I mean the Soldiers. They each stiffened up like they had the old ramrod inside them, and their faces got that important look, and they glanced at each other and the floor without lowering their heads, as if they were measuring the distance between their feet and mentally chalking alternate sets of footprints to step into. The way Erich and Kaby held the Major and Minor Maintainers became formal; the way they checked their Callers and nodded reassuringly was positively esoteric. Even Illy somehow managed to look as if he were on parade.
Then from beyond the screen came what was, under the circumstances, the worst noise I’ve ever heard, a seemingly wordless distant-sounding howling and wailing, with a note of menace that made me shake, although it also had a nasty familiarity about it I couldn’t place. Sid’s voice broke into it, loud, fast and frightened.
“Your pardon, Lord, I did not think ... certes, the gravity ... I’ll attend to it on the instant.” He whipped a hand and half a head back through the screen, but without looking back and snapped his fingers, and before I could blink, Kaby had put the Minor Maintainer in his hand.
Sid went completely out of sight then and the howling stopped, and I thought that if that was the way a Lord Spider expressed his annoyance at being subjected to incorrect gravity, I hoped the bosses wouldn’t start any conversations with me.
Erich pursed his lips and threw the other Soldiers a nod and the four of them marched through the screen as if they’d drilled a lifetime for this moment. I had the wild idea that Erich might give me his arm, but he strode past me as if I were ... an Entertainer.
I hesitated a moment then, but I had to see what was happening outside, even if I got eaten up for it. Besides, I had a bit of the thought that if these formalities went on much longer, even a Lord Spider was going to discover just how immune he was to confined atomic blast.
I walked through the screen with Lili beside me.
The Soldiers had stopped a few feet in front of it. I looked around ahead for whatever it was going to turn out to be, prepared to drop a curtsy or whatever else, bar nothing, that seemed expected of me.

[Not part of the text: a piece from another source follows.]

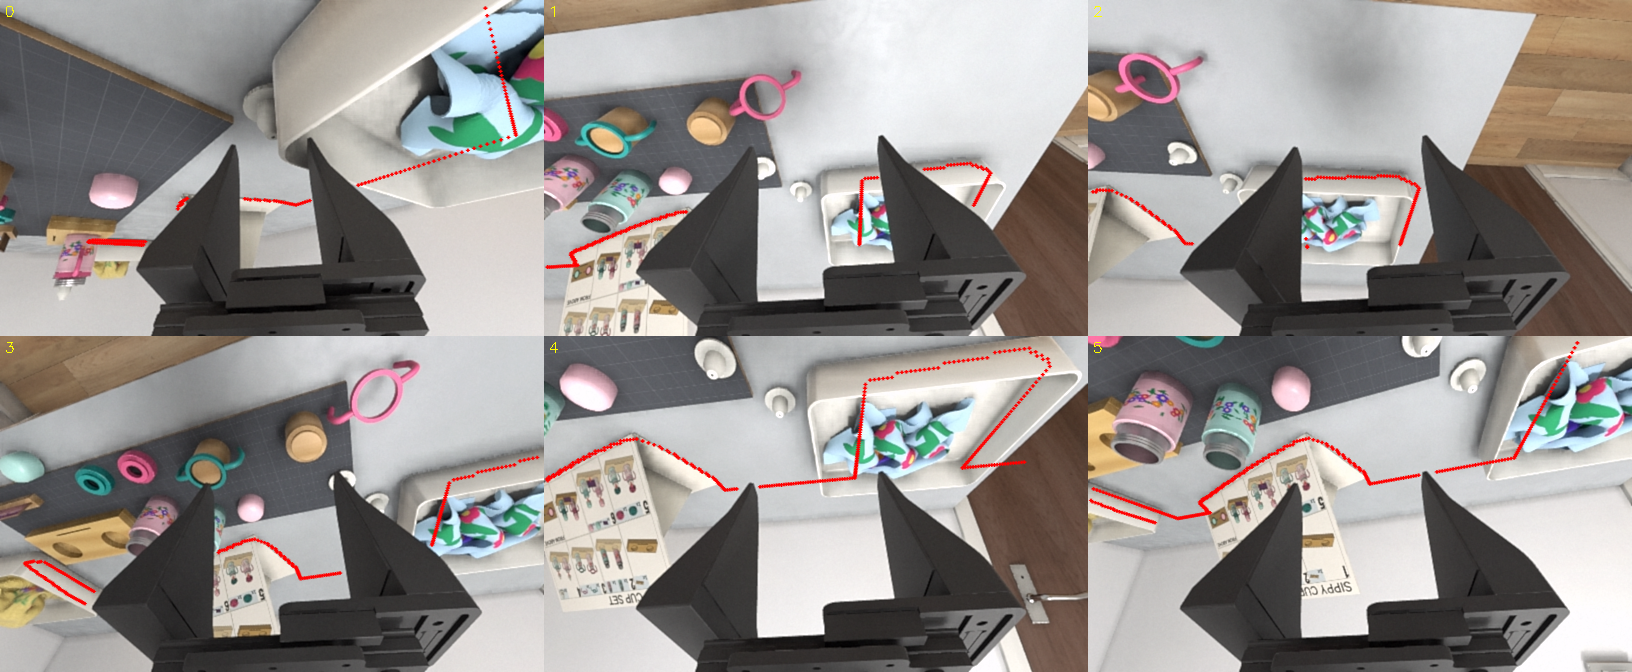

I had a hard time spotting the beast. Some of the others seemed to be having trouble too. I saw Doc weaving around foolishly by the control divan, and Bruce and Beau and Sevensee and Maud on their feet beyond it, and I wondered whether we were dealing with an invisible monster; ought to be easy enough for the bosses to turn a simple trick like invisibility.
Then I looked sharply left where everyone else, even glassy-eyed Doc, was coming to look, into the Door sector, only there wasn’t any monster there or even a Door, but just Siddy holding the Minor Maintainer and grinning like when he is threatening to tickle me, only more fiendishly.